The Annals of Thoracic Surgery
- Discipline: Pulmonary disease, Cardiothoracic surgery, surgery
- Language: English
- Edited by: Joanna Chikwe

Publication details
- History: 1965–present
- Publisher: Elsevier
- Frequency: Monthly
- Impact factor: 4.6 (2022)

Standard abbreviations
- ISO 4: Ann. Thorac. Surg.

Indexing
- ISSN: 0003-4975 (print) 1552-6259 (web)
- OCLC no.: 1481414

Links
- Journal homepage; Online access;

= The Annals of Thoracic Surgery =

Medical journal

The Annals of Thoracic Surgery is a peer-reviewed medical journal that was established in 1965. It covers the fields of thoracic disease, cardiothoracic clinical practices, and surgery. It is the official journal of the Society of Thoracic Surgeons and the Southern Thoracic Surgical Association.

==Article retraction practice==
In 2004, The Annals of Thoracic Surgery published a study comparing two heart drugs. In January 2011, the journal retracted the study. The journal's editor-in-chief, L. Henry Edmunds, was contacted by Retraction Watch to get details about the cause of the article retraction.

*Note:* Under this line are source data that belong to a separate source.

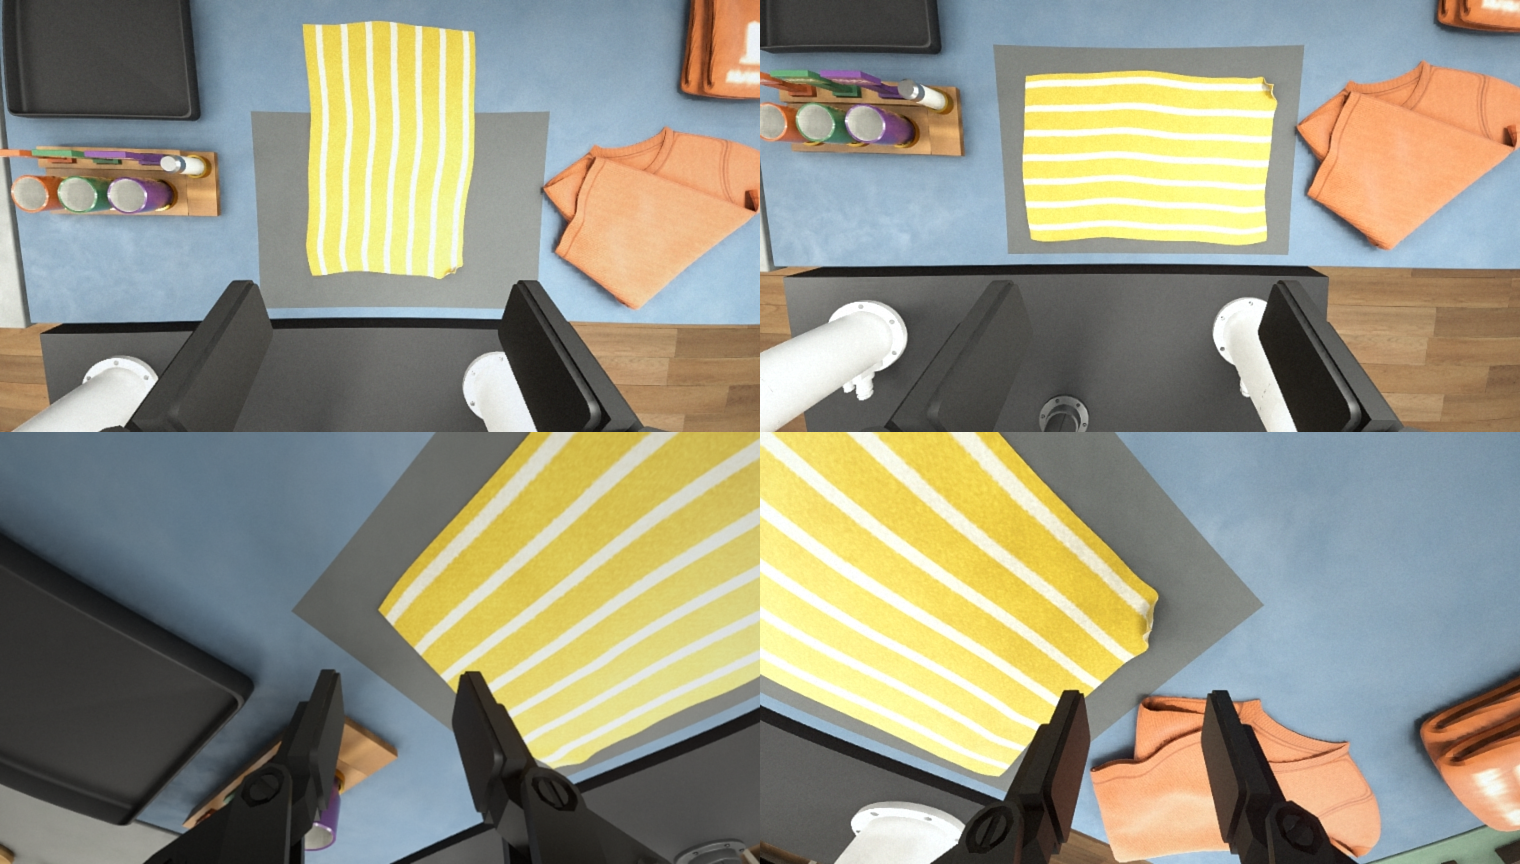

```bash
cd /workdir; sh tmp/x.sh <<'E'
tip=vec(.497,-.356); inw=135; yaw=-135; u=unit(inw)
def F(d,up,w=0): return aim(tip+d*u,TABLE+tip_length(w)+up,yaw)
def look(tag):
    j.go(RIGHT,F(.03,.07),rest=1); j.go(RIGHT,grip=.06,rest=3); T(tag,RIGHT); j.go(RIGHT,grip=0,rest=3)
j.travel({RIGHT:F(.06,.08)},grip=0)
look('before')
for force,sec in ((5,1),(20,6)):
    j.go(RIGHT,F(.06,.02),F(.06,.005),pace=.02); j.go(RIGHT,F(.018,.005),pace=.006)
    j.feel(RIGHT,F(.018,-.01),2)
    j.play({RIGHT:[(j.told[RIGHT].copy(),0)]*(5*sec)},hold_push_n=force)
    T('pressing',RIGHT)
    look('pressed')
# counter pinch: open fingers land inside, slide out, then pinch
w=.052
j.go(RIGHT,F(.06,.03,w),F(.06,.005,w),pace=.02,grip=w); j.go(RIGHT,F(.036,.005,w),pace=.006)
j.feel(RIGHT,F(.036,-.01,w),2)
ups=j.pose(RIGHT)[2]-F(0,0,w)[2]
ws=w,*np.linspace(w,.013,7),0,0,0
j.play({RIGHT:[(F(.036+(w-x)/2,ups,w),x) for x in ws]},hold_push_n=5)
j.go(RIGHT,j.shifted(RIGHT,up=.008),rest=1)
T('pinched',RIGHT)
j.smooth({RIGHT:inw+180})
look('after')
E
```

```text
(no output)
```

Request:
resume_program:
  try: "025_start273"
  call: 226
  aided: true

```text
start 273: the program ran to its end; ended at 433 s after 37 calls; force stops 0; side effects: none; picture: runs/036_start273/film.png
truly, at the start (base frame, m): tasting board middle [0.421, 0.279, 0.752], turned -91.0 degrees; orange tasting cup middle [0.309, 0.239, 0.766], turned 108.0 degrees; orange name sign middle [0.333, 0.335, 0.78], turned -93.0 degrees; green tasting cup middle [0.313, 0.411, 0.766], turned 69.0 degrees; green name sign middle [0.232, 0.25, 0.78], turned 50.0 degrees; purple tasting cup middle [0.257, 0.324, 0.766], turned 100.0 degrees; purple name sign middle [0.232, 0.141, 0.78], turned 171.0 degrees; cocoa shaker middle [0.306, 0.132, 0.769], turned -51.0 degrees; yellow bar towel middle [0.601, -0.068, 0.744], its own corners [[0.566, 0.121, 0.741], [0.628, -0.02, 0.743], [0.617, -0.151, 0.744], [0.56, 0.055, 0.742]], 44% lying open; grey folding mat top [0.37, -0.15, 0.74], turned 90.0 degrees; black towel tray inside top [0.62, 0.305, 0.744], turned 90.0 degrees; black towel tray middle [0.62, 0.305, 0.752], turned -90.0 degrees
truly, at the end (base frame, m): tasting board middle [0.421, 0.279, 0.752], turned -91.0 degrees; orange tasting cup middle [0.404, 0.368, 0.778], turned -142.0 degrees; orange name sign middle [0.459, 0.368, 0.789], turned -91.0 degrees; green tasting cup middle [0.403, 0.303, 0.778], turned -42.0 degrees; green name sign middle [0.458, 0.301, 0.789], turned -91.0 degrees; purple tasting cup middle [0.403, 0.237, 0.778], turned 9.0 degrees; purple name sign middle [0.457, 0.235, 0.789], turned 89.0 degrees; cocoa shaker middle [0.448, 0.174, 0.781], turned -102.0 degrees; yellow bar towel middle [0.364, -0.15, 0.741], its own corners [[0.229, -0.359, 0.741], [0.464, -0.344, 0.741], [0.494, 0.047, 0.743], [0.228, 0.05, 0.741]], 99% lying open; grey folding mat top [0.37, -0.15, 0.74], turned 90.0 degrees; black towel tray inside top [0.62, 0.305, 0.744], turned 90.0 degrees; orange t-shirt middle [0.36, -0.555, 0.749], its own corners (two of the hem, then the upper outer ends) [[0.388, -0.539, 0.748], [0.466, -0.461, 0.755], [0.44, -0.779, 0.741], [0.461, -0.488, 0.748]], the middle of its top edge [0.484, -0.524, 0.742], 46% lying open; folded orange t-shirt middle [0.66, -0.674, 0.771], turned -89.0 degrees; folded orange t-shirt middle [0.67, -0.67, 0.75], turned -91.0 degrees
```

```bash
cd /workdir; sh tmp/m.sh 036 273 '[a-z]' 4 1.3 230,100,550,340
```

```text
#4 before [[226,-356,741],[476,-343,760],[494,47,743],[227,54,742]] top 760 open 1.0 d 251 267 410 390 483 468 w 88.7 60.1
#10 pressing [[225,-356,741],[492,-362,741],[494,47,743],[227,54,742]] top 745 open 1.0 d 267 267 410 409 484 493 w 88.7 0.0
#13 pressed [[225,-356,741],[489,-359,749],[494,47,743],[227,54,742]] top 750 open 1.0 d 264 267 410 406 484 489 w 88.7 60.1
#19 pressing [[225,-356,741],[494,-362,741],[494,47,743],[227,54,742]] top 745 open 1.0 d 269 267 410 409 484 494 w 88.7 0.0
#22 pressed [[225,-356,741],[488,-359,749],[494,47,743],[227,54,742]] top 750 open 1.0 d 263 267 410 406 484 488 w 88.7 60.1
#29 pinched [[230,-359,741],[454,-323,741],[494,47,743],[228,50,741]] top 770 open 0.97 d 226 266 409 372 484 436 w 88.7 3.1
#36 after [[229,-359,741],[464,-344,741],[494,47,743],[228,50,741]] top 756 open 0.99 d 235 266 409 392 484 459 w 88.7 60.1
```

Edmunds replied that journalists and bloggers need not discuss article retraction and that it was sufficient for the public to know that the article had been retracted. Edmunds went on to say that the reasons why a journal might retract an article are personal in the same way that the reasons for a marital divorce are.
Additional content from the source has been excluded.